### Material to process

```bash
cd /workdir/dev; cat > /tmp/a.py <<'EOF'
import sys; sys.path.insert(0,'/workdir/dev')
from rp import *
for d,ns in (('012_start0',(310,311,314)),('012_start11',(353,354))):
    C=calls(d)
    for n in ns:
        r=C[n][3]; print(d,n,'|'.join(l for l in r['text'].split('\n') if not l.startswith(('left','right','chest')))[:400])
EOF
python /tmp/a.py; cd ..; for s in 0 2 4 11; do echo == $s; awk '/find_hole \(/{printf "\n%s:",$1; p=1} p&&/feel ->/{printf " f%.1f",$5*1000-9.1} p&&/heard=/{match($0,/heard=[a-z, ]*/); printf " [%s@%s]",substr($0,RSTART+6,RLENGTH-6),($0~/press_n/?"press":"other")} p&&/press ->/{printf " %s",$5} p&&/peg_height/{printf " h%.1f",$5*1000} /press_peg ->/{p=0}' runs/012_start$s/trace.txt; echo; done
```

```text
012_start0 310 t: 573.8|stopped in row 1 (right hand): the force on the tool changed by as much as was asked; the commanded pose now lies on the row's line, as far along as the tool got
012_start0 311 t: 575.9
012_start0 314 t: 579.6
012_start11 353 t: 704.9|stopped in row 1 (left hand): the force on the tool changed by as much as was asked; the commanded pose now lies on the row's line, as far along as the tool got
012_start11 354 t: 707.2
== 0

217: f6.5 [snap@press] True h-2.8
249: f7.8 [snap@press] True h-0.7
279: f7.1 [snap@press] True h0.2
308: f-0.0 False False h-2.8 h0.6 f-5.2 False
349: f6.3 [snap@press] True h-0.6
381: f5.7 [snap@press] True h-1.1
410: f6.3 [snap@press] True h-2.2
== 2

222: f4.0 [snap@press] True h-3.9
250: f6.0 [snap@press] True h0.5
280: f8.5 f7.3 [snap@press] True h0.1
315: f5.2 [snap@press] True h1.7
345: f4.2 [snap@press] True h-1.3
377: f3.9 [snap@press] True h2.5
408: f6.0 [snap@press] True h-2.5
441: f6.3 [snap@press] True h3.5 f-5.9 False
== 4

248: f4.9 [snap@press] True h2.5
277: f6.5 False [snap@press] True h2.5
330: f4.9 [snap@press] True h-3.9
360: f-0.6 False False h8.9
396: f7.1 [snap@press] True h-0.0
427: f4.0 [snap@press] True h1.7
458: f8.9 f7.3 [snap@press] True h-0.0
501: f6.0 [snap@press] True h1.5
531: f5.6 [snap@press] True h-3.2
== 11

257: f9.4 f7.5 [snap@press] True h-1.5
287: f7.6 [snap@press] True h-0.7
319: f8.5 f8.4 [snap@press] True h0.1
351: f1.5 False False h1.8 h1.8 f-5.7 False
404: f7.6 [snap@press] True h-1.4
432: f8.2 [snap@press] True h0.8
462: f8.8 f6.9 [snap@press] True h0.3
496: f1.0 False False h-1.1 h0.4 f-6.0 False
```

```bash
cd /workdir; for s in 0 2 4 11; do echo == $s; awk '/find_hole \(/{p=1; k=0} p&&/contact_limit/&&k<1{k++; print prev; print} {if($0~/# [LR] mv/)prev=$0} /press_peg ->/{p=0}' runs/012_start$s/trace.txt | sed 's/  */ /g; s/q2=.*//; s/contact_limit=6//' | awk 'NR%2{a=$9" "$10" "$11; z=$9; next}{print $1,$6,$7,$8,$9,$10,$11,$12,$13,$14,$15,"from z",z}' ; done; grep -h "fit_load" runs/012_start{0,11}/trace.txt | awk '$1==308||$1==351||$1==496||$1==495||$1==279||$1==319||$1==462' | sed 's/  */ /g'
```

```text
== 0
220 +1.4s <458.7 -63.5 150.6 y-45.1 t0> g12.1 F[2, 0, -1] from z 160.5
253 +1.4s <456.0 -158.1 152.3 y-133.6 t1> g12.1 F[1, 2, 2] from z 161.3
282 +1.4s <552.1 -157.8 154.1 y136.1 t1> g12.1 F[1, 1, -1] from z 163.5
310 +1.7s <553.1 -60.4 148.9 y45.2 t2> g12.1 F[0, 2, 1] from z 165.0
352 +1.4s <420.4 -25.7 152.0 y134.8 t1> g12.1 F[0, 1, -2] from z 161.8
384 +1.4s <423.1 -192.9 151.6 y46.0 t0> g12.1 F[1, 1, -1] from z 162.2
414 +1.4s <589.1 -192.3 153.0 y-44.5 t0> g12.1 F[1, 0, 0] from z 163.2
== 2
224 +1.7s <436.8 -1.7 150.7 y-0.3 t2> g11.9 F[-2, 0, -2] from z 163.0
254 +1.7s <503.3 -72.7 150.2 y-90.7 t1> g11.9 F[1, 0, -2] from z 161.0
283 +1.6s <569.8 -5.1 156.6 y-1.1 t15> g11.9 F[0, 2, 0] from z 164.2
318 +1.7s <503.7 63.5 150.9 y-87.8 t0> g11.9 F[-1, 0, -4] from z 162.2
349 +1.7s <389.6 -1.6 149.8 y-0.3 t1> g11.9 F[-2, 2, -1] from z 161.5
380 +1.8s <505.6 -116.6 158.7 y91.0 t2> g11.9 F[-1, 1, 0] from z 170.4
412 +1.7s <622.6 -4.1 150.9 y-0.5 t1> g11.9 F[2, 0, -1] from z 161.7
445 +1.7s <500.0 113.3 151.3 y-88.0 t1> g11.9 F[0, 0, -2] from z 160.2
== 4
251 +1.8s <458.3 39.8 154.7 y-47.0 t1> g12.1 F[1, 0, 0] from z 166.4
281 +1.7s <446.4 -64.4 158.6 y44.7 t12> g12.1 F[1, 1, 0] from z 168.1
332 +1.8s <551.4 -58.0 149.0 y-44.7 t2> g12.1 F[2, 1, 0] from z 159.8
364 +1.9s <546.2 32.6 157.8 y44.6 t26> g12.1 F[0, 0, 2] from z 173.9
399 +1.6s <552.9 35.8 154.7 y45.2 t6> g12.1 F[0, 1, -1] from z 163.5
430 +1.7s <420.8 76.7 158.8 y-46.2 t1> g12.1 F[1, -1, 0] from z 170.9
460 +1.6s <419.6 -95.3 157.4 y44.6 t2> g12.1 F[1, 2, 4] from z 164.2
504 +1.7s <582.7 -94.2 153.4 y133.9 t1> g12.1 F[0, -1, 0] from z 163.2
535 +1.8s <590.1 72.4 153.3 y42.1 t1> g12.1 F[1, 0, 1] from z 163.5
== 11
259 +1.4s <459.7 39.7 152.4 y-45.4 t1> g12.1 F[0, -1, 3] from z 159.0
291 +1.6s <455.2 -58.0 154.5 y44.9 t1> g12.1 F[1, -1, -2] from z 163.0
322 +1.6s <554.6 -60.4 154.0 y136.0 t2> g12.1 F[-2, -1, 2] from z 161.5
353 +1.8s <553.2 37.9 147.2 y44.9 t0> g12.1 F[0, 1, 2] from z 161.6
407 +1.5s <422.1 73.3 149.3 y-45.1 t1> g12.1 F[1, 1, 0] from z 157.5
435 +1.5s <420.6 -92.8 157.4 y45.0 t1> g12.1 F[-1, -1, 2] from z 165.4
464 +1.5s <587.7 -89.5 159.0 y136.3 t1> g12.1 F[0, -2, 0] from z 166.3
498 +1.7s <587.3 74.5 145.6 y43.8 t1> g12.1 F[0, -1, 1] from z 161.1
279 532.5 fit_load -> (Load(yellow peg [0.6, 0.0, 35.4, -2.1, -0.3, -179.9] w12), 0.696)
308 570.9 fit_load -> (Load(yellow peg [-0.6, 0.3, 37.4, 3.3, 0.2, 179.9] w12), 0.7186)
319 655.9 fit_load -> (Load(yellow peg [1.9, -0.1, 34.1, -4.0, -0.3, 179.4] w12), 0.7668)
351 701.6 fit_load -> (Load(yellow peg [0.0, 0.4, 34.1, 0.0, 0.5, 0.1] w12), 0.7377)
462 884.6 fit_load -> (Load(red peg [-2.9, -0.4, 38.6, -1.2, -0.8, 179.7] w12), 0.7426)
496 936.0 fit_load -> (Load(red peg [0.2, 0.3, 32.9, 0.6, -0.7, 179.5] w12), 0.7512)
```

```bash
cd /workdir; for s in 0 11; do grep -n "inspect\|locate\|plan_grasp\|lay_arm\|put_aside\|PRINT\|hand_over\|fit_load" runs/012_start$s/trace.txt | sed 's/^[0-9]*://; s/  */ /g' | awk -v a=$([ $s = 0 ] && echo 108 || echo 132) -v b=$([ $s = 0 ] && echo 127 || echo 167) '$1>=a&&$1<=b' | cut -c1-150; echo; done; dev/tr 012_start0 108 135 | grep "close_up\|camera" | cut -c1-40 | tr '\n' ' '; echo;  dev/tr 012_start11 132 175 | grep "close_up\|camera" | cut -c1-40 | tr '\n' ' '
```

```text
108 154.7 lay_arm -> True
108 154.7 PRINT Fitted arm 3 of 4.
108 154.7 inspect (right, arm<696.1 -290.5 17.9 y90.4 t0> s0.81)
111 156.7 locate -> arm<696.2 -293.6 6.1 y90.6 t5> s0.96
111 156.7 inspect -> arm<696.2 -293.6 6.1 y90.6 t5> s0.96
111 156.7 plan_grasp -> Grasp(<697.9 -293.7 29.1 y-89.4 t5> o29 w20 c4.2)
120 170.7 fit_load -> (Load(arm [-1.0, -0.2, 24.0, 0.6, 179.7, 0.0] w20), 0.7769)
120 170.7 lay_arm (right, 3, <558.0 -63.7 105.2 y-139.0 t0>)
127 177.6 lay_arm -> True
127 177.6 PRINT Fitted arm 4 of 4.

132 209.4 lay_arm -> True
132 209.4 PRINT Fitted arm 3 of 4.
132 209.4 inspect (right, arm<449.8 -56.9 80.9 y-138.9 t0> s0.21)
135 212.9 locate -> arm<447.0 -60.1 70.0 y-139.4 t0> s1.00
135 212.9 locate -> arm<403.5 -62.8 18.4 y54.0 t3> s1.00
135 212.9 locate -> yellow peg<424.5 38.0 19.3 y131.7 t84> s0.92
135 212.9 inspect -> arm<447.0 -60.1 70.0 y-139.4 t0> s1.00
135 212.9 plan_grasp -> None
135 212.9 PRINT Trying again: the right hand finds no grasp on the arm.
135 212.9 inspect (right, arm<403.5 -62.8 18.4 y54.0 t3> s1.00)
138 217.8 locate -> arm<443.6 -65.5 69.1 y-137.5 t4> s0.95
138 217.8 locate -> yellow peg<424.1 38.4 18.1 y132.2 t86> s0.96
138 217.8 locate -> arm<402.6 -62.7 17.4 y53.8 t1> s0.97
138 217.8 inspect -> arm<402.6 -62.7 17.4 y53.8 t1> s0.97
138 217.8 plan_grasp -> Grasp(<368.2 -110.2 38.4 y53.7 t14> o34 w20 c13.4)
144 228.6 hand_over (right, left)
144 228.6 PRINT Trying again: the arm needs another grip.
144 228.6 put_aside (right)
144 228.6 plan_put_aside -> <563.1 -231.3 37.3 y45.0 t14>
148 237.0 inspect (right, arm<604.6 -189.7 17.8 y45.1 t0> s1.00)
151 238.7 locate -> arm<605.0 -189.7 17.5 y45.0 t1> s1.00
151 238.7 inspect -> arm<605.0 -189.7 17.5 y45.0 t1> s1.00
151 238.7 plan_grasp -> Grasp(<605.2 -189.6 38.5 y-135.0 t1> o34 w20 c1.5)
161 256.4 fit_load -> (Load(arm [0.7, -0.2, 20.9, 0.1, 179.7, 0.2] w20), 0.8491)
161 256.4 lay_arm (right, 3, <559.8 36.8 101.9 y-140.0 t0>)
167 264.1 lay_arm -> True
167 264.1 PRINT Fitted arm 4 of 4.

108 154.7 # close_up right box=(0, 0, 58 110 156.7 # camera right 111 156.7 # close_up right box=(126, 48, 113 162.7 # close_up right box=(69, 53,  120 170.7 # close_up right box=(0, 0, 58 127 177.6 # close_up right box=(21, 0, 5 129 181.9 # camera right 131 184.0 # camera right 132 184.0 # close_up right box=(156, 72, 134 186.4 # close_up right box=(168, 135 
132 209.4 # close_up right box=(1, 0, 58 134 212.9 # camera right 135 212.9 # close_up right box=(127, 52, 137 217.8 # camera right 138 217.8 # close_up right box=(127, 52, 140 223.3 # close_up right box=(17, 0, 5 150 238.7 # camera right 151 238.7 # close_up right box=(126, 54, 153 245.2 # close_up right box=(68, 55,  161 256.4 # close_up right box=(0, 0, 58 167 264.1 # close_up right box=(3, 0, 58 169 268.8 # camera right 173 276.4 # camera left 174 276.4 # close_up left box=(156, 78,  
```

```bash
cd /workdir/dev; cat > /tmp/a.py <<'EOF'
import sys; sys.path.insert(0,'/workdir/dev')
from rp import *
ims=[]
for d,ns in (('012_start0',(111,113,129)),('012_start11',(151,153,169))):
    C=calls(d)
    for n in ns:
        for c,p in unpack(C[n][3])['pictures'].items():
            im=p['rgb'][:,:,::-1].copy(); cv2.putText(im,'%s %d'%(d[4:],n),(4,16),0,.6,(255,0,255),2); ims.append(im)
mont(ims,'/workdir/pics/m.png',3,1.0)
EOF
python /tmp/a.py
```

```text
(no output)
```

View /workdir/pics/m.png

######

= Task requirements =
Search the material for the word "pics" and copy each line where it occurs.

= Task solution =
mont(ims,'/workdir/pics/m.png',3,1.0)
View /workdir/pics/m.png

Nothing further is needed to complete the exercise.